I hope that in this post, I can get people's opinions on best practices for the interface between JSF pages and backing beans.
One thing that I never can settle on is the structure of my backing beans. Furthermore, I have never found a good article on the subject.
What properties belong on which backing beans? When is it appropriate to add more properties to a given bean as opposed to creating a new bean and adding the properties onto it? For simple applications, does it make sense to just have a single backing bean for the whole page, considering the complexity involved with injecting one bean into another? Should the backing bean contain any actual business logic, or should it strictly contain data?

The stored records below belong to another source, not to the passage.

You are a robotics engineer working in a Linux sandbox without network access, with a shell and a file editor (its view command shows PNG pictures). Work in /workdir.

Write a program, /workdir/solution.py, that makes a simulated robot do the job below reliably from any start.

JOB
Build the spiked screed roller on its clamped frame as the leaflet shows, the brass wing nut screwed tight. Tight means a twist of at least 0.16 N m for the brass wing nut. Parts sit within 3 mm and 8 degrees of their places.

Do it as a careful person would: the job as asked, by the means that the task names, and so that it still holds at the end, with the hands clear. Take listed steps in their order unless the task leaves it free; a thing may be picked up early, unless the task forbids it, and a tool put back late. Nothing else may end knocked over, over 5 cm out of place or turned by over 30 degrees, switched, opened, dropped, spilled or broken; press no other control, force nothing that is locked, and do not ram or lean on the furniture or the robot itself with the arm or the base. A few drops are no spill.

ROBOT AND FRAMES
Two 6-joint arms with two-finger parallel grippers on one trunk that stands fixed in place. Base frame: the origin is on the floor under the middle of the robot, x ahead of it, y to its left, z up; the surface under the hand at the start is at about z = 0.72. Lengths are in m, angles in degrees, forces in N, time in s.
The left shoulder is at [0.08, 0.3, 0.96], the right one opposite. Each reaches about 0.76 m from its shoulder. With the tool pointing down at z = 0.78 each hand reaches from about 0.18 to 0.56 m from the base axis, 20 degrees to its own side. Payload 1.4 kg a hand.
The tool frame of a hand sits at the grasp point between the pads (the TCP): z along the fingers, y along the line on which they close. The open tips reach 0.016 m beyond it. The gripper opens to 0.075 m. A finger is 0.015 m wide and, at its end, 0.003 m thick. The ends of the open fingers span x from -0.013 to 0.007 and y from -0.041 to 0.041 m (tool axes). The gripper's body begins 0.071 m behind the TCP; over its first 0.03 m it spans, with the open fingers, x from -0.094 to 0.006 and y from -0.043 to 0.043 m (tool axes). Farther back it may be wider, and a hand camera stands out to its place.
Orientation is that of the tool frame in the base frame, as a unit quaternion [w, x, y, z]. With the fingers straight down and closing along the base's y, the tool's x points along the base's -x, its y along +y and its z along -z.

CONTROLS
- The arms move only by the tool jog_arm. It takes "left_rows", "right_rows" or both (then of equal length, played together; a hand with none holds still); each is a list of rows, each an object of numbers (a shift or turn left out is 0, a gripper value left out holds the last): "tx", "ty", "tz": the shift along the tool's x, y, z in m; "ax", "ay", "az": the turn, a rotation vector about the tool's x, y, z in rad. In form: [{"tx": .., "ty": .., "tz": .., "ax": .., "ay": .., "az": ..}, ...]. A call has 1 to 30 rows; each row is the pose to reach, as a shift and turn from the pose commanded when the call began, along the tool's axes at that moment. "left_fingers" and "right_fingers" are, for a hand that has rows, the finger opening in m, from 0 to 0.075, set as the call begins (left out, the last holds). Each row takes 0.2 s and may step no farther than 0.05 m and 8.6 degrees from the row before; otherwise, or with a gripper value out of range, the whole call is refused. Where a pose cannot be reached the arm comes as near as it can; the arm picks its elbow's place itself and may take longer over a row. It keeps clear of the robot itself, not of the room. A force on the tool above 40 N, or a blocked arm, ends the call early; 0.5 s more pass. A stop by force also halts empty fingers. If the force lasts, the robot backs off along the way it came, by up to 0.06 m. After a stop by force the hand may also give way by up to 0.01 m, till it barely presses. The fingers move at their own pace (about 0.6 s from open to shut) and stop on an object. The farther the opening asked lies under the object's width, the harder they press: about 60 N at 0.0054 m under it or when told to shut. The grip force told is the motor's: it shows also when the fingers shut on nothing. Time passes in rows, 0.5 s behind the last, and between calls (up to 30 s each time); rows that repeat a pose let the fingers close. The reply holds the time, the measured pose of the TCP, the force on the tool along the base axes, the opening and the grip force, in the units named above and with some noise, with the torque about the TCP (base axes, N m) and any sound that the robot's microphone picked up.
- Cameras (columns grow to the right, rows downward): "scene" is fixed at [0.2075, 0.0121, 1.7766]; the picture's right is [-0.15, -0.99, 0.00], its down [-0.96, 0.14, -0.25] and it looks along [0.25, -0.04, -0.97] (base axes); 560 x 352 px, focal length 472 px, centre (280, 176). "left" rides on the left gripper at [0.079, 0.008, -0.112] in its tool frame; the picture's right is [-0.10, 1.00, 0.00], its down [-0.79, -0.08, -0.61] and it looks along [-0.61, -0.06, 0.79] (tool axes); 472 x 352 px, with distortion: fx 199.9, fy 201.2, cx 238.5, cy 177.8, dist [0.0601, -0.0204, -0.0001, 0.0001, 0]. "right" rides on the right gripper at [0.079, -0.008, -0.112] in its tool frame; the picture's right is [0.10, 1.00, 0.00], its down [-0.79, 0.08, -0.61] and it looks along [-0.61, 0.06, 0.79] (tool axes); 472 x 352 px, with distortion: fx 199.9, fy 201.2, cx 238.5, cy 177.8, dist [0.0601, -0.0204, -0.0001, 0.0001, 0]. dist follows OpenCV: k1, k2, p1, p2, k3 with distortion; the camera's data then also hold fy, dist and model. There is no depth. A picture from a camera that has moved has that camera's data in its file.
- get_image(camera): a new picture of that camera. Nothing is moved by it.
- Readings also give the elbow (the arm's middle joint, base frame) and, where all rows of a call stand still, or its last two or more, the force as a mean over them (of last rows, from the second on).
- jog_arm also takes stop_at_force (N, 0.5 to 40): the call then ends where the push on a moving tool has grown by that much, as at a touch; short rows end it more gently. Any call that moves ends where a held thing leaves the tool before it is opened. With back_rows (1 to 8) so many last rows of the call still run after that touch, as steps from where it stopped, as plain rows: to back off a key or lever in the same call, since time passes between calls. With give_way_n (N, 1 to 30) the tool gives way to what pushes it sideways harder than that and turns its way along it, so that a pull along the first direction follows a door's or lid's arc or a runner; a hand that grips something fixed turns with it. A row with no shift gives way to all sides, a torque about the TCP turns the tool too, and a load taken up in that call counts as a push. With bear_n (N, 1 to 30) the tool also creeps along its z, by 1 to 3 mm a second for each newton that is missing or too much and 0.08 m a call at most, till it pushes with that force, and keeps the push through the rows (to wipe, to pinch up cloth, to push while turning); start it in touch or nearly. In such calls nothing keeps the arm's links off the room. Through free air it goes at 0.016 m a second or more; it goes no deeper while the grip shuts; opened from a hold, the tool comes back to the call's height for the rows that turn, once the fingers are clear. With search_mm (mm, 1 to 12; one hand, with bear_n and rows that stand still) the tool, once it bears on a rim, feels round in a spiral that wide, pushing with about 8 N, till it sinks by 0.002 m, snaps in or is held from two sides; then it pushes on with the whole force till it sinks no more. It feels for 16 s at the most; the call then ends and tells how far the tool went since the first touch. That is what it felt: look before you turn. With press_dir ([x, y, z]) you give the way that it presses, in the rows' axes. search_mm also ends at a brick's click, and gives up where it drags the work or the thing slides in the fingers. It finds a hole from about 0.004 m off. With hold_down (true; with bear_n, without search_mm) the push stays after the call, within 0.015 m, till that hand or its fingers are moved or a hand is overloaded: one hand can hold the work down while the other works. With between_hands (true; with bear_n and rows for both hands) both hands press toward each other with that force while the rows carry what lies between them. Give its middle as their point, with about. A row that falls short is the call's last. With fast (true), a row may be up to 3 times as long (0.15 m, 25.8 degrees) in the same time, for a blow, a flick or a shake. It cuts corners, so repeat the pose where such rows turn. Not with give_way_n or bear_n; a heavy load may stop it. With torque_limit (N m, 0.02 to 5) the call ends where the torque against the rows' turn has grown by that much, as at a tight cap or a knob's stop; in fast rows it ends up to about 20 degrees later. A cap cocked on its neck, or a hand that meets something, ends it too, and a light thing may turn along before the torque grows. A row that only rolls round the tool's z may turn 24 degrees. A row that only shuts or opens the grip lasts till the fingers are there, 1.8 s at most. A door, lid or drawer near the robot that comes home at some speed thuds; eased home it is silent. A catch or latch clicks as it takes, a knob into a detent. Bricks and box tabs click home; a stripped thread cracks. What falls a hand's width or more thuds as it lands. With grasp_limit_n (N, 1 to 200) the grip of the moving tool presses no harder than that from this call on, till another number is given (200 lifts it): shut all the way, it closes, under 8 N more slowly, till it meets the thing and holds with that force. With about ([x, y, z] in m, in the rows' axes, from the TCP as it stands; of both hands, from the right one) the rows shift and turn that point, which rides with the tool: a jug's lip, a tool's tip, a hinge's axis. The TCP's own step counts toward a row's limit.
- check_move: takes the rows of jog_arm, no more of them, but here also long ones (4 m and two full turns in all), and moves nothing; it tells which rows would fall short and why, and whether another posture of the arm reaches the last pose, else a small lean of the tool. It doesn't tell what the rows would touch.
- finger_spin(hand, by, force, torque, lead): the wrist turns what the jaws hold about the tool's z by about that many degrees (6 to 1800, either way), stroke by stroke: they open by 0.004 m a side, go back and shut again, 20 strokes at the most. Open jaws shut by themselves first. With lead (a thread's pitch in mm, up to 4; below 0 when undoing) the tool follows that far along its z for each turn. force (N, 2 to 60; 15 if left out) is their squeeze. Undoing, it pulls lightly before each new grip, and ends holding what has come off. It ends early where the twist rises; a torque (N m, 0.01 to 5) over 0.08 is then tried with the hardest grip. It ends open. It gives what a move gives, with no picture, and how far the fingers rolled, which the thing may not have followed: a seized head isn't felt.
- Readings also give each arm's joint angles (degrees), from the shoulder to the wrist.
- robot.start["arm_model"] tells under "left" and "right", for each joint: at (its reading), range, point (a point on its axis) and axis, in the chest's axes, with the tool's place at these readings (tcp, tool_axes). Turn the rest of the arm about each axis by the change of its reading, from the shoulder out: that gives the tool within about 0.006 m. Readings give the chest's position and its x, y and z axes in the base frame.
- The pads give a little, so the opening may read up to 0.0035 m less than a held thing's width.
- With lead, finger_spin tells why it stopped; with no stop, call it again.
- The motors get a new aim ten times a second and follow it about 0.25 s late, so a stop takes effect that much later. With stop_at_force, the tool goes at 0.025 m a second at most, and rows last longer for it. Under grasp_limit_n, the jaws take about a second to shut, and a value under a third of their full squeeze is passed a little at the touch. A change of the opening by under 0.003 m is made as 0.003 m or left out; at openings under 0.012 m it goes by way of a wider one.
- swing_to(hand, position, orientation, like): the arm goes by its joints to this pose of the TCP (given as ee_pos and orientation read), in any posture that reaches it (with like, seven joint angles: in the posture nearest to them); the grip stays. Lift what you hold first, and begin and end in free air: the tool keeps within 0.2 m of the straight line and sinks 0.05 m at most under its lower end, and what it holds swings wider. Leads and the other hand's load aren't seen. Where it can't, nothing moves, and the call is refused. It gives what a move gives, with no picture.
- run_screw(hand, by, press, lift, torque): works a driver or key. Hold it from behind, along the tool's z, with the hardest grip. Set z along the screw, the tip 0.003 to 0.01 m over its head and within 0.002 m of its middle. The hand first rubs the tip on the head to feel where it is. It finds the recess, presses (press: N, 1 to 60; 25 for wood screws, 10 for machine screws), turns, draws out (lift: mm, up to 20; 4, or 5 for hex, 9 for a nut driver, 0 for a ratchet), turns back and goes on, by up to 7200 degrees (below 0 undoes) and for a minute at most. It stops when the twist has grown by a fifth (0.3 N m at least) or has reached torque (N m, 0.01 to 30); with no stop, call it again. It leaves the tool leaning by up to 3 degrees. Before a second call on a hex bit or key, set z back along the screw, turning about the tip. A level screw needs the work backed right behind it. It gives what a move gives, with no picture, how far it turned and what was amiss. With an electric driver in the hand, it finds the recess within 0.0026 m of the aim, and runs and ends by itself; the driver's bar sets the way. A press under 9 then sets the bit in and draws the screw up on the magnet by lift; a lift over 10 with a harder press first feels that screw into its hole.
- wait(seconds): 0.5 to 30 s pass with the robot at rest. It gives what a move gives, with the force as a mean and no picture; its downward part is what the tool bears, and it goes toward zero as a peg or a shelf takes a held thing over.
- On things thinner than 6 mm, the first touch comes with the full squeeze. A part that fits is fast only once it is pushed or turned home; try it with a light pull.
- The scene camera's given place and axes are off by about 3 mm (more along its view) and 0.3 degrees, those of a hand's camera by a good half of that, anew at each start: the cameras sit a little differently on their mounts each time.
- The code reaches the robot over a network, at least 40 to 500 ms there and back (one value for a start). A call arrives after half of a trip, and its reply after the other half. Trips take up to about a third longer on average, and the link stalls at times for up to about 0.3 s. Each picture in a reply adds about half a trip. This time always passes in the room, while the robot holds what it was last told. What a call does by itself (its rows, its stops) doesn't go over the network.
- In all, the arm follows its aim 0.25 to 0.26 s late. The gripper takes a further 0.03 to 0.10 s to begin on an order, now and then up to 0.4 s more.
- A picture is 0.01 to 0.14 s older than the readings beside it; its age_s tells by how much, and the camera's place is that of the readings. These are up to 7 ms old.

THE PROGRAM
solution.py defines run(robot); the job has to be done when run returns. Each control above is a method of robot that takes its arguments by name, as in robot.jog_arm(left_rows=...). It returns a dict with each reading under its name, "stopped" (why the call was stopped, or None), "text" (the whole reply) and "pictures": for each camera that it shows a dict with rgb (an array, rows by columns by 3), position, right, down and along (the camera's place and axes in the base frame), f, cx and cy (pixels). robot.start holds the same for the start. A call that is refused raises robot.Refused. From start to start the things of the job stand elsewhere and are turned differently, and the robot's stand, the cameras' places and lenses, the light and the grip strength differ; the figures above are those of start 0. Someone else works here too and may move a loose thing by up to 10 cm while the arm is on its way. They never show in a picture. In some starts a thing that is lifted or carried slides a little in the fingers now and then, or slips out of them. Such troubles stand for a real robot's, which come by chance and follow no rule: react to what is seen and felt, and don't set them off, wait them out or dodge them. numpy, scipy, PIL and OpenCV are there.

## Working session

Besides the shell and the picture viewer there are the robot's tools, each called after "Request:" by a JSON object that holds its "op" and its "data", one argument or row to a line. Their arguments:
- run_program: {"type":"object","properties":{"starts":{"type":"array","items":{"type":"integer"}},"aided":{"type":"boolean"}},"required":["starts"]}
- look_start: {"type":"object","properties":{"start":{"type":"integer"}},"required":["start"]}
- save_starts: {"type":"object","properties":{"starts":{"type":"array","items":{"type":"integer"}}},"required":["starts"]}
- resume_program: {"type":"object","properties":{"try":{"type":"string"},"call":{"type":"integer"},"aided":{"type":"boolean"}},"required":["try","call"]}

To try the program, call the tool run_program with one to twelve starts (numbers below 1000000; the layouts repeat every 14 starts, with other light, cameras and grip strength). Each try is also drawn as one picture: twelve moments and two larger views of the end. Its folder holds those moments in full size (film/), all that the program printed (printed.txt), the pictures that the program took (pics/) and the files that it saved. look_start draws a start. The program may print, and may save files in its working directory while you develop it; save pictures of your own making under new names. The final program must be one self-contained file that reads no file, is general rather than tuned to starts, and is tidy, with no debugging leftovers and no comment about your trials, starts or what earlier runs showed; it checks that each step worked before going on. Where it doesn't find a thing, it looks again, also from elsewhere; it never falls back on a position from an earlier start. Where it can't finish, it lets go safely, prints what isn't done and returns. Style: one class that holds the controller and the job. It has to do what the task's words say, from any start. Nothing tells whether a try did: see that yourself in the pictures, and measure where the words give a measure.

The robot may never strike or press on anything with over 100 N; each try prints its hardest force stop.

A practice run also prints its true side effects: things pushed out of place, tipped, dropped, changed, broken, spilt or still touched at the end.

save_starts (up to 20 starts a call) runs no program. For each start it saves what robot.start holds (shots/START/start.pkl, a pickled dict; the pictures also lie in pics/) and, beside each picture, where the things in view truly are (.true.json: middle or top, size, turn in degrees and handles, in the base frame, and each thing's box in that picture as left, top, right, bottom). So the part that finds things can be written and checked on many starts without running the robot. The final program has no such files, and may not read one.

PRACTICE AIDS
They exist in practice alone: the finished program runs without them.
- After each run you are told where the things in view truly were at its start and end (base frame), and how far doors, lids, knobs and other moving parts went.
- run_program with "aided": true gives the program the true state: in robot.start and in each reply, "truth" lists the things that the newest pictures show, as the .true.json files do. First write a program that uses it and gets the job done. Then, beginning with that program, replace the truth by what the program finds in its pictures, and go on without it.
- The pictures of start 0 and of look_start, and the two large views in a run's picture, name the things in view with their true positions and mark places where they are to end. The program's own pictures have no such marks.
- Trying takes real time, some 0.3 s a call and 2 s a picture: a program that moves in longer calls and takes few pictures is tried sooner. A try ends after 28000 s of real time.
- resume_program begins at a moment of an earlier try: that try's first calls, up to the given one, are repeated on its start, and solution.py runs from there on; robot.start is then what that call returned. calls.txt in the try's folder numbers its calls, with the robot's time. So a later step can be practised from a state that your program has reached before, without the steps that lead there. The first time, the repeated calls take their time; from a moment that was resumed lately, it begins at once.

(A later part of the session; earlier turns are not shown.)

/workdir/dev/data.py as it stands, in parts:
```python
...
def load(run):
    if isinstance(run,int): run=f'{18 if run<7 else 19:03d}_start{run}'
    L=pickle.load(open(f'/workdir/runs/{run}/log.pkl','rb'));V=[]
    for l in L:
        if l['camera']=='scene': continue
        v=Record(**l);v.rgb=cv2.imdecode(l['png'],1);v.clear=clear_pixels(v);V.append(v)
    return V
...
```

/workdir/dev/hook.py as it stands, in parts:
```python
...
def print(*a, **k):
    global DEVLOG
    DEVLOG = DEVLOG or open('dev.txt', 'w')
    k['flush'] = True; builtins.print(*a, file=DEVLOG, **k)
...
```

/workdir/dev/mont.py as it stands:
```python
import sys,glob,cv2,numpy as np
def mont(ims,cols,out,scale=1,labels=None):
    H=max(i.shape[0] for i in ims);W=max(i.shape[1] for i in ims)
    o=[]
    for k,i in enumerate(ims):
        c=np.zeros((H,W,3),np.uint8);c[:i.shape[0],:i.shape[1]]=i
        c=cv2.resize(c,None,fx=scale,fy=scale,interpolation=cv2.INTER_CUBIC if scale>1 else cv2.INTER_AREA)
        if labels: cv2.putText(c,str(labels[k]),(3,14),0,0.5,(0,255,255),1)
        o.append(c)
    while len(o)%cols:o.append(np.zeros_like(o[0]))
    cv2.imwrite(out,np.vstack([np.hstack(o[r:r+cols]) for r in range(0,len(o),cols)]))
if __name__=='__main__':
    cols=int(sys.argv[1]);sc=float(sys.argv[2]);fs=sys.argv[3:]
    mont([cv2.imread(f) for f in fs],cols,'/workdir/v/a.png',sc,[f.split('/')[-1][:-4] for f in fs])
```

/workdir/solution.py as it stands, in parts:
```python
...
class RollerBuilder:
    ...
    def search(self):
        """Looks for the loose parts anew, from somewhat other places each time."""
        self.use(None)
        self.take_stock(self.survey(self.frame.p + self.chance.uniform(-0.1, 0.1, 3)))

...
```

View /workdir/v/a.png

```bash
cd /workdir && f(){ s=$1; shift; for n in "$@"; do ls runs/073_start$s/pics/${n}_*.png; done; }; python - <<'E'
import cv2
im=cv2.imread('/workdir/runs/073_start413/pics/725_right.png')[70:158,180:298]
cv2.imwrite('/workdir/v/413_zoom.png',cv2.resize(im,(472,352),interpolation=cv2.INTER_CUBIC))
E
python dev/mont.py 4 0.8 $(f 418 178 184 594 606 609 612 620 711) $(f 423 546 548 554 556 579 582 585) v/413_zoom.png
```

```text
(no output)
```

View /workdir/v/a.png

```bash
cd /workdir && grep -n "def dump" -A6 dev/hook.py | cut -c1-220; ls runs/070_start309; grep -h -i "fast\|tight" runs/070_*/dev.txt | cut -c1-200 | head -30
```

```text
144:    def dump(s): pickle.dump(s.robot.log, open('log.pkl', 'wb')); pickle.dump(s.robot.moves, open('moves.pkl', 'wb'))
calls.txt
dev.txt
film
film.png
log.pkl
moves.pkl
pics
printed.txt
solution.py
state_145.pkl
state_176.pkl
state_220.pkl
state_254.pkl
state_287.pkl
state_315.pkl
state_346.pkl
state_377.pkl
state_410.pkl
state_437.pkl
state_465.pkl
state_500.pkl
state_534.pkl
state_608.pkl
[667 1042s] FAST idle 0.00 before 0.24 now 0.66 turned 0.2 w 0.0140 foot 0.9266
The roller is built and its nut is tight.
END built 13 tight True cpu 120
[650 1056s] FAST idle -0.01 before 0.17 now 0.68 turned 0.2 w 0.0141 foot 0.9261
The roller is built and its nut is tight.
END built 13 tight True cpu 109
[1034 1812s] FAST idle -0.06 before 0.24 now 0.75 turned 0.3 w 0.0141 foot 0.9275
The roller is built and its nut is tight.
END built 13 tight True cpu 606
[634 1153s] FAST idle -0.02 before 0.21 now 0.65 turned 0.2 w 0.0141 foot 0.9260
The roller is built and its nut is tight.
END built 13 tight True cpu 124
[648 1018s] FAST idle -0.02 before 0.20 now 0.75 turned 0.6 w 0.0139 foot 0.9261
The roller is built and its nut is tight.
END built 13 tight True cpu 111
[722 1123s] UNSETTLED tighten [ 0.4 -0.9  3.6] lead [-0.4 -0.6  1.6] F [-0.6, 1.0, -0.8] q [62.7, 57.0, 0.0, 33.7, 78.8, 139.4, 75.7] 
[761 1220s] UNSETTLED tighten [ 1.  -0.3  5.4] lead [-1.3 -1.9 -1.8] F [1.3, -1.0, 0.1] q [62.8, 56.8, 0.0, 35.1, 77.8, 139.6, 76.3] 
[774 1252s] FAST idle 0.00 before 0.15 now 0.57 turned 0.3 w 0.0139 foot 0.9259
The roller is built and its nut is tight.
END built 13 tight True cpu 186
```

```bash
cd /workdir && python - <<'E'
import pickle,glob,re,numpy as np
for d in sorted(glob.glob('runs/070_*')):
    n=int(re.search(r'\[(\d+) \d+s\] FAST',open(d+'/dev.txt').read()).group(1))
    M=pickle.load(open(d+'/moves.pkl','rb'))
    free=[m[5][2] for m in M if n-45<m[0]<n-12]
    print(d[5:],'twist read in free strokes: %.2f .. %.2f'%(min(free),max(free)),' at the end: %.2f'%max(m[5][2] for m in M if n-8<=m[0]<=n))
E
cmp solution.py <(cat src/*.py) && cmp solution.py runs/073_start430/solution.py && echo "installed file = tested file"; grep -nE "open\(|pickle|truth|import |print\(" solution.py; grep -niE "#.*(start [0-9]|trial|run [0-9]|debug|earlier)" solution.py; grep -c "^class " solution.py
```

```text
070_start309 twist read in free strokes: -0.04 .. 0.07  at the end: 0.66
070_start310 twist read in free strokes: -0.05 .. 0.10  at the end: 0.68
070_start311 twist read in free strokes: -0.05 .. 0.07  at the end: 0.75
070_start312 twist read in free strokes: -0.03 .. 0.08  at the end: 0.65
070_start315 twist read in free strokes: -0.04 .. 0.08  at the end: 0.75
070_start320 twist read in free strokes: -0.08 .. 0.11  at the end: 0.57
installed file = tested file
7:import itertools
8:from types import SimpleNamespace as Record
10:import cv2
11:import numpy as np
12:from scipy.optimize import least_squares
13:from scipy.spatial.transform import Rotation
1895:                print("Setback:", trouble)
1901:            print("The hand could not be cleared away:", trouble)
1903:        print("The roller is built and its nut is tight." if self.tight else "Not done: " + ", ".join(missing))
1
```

Feel free to answer these questions and any others that may come up.
As for reducing coupling between the JSF page and the backing bean, I never allow the JSF page to access any backing bean property's properties. For example, I never allow something such as:
<h:outputText value="#{myBean.anObject.anObjectProperty}" />
I always require something like:
<h:outputText value="#{myBean.theObjectProperty}" />
with a backing bean value of:
public String getTheObjectProperty()
{
return anObject.getAnObjectProperty();
}
When I loop over a collection, I use a wrapper class to avoid drilling down into an object in a data table, for instance.
In general, this approach feels "right" to me. It avoids any coupling between the view and the data. Please correct me if I'm wrong.